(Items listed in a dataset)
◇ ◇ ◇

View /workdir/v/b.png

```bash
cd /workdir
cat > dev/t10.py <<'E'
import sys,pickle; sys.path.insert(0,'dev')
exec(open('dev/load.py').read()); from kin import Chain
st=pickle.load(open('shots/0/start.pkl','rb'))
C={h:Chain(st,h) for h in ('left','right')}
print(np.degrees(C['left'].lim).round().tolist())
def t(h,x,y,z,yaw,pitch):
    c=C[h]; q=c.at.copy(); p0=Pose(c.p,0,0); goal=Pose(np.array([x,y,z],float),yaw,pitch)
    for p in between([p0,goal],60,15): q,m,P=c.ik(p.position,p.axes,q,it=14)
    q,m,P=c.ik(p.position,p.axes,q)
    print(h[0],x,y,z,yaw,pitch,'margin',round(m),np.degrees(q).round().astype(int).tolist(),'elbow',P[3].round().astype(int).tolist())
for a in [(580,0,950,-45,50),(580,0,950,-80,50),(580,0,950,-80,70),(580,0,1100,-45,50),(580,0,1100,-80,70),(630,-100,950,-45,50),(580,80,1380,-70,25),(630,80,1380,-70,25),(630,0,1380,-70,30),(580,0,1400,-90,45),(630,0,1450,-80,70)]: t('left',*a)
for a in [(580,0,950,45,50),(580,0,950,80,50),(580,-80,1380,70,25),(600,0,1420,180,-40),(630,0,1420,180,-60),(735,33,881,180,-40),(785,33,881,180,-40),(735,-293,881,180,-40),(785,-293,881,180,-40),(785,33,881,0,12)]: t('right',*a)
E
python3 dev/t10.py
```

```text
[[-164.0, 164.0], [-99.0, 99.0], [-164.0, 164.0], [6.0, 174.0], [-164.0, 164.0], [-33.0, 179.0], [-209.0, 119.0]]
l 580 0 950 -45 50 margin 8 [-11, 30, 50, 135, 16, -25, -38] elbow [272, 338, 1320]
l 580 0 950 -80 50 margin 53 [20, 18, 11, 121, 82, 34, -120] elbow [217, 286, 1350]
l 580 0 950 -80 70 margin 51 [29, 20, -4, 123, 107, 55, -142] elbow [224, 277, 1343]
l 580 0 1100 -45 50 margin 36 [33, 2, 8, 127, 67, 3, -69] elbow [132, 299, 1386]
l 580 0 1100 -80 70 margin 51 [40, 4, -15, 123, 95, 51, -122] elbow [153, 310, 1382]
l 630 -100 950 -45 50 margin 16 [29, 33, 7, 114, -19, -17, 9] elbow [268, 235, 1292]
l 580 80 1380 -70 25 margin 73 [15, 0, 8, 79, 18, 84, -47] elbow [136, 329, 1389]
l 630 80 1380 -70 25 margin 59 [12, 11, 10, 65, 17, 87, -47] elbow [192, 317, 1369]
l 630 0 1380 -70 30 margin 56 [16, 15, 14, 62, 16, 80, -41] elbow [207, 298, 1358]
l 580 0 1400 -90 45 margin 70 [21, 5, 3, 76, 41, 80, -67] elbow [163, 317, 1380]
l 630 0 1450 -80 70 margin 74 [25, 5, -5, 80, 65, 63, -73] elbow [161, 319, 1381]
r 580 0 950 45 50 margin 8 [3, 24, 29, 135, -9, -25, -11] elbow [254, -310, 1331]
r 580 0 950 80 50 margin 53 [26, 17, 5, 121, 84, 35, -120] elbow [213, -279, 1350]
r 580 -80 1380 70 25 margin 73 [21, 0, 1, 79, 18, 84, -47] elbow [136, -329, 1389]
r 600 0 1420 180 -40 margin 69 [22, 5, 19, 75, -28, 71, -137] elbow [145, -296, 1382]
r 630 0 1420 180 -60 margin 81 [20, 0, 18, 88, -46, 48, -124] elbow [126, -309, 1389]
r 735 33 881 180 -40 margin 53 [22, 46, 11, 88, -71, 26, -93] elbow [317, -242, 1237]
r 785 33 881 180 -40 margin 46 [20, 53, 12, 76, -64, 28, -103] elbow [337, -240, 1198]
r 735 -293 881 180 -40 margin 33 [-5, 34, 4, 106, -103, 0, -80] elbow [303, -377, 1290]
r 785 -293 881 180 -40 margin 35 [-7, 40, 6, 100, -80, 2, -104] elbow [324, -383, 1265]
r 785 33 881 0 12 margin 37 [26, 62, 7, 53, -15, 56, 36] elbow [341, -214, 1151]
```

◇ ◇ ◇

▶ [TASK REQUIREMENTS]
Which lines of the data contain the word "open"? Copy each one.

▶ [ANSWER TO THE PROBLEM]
exec(open('dev/load.py').read()); from kin import Chain
st=pickle.load(open('shots/0/start.pkl','rb'))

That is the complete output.